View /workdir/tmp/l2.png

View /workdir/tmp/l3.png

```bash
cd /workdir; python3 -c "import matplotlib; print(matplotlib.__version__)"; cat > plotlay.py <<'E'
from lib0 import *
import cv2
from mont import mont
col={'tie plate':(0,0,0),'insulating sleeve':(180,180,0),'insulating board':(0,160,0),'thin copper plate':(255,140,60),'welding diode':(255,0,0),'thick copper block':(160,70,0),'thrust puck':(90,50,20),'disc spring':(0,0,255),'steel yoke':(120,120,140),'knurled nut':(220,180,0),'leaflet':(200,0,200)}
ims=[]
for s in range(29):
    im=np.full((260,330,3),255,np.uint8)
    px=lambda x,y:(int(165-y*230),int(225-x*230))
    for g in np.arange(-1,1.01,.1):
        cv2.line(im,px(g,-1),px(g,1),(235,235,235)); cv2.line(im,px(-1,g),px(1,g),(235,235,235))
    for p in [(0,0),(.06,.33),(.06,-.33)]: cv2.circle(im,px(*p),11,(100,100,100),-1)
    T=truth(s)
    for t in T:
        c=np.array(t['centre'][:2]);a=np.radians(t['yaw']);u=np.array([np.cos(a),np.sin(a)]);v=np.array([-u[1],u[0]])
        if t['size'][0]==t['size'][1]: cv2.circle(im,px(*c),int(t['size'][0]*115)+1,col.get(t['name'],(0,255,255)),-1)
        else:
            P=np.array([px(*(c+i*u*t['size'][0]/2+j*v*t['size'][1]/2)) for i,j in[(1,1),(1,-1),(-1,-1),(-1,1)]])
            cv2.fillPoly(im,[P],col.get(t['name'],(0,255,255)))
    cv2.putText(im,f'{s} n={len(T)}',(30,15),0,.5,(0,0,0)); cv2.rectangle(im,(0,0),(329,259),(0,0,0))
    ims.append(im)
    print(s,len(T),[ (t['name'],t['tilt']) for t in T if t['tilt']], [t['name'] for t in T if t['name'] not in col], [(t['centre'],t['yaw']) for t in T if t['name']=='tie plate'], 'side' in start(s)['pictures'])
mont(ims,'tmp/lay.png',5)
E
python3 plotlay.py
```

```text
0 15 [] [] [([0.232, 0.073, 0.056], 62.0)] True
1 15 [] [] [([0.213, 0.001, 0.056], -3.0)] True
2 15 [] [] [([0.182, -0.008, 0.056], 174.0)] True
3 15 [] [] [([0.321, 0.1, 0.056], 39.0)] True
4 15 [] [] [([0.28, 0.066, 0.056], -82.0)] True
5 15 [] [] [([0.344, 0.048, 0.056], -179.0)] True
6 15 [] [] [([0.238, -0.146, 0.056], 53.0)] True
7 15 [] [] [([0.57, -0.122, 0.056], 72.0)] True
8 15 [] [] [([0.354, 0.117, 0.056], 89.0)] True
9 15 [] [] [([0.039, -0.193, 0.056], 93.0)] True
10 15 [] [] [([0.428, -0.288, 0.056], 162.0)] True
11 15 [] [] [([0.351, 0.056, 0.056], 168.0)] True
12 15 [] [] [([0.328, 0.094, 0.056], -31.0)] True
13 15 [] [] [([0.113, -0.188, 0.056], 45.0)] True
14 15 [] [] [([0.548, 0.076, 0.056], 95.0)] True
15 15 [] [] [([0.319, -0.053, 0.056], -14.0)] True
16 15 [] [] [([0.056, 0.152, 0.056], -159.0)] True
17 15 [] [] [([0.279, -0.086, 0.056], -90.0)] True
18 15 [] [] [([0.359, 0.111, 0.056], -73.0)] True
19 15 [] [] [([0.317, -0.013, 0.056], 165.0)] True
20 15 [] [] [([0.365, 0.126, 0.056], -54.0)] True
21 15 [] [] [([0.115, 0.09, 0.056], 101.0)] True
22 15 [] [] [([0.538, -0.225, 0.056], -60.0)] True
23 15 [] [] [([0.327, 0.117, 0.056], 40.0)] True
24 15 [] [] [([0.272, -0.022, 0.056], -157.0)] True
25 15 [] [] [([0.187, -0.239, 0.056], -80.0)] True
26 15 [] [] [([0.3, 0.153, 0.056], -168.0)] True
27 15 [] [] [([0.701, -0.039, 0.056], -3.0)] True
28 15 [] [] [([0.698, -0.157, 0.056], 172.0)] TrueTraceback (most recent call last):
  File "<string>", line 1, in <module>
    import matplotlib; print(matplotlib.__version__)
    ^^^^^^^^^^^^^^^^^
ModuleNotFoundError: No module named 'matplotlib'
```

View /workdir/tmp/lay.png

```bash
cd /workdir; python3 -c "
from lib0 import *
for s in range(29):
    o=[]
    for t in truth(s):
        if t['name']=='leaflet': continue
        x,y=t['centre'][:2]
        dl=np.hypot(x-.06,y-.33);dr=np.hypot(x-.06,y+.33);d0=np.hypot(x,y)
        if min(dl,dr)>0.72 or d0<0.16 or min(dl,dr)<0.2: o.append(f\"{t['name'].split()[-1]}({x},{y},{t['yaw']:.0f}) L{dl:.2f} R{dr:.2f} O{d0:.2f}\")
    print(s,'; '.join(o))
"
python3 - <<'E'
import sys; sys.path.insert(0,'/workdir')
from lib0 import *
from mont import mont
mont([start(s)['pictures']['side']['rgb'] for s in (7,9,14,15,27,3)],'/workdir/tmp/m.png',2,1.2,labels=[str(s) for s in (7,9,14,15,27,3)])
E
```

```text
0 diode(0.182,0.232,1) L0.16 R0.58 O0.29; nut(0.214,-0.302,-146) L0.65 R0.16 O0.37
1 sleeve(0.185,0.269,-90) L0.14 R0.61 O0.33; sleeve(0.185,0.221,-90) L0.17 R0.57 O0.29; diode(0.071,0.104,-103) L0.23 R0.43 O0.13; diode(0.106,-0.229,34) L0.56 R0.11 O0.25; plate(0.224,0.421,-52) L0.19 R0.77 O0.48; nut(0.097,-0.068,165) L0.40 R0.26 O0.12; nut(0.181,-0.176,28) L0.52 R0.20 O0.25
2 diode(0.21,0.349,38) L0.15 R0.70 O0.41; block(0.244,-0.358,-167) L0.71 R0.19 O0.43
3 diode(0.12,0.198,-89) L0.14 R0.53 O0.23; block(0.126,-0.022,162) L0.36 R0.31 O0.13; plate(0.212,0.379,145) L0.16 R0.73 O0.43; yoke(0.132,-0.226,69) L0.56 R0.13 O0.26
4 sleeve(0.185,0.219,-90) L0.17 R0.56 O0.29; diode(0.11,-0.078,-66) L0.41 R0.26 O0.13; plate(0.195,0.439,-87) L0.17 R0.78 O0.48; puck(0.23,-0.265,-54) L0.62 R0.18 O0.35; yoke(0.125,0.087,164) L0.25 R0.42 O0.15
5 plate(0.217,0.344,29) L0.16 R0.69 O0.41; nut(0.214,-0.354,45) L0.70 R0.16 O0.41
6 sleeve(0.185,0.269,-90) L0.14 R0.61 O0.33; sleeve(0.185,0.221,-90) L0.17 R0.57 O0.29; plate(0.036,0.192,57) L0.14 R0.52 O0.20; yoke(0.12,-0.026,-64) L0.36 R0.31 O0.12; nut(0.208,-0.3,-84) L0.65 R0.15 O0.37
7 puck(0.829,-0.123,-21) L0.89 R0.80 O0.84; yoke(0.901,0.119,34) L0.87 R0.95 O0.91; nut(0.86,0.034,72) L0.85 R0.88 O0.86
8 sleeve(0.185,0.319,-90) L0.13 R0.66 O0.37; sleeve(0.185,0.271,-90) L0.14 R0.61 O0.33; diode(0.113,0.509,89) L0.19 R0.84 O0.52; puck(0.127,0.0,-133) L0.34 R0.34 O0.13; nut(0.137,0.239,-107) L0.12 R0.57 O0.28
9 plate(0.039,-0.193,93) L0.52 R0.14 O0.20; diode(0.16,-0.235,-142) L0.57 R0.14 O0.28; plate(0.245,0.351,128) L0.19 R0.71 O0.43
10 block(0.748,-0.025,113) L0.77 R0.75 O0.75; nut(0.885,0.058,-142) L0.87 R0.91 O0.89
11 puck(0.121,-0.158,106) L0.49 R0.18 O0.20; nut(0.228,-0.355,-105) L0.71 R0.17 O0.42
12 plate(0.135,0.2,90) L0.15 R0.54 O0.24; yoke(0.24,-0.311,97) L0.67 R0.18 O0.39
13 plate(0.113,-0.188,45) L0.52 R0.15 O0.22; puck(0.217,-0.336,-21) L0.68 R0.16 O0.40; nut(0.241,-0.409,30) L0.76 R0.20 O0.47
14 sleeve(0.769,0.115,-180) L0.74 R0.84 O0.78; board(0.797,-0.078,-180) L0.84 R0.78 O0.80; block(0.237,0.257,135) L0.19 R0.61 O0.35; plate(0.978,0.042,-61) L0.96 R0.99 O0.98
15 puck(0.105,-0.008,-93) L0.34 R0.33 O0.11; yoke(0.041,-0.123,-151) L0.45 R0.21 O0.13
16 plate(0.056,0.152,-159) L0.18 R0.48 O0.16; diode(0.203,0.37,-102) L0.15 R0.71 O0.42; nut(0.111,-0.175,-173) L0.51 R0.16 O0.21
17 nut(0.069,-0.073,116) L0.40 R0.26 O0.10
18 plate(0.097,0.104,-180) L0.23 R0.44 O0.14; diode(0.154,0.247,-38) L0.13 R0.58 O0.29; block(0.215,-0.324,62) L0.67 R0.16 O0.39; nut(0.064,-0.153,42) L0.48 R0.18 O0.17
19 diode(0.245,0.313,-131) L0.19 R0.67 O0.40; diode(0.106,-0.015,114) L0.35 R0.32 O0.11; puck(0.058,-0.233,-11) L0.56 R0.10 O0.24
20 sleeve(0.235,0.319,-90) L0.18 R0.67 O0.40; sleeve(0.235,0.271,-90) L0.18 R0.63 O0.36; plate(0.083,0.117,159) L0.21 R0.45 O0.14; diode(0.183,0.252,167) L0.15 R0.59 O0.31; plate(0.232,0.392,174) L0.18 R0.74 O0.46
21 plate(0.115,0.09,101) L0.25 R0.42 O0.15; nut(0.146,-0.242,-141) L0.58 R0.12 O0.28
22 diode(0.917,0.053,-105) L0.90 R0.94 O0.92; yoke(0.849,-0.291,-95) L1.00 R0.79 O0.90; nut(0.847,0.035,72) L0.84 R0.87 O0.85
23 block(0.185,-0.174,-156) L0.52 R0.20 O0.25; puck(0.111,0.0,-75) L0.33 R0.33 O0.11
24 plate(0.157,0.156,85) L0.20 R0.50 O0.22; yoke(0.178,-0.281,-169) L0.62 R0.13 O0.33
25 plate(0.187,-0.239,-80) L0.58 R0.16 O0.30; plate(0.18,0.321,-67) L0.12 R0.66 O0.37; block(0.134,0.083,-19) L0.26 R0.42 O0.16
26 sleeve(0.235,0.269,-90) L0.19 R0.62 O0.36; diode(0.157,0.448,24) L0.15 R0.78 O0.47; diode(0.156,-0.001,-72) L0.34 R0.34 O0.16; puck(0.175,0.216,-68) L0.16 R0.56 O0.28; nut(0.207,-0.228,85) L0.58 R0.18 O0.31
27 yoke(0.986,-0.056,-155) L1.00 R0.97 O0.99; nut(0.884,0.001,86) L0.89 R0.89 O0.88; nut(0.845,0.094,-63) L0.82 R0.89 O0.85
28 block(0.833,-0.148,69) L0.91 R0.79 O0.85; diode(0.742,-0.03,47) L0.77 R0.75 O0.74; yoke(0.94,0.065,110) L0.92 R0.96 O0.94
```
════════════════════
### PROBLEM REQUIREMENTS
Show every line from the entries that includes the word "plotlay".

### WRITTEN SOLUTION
cd /workdir; python3 -c "import matplotlib; print(matplotlib.__version__)"; cat > plotlay.py <<'E'
python3 plotlay.py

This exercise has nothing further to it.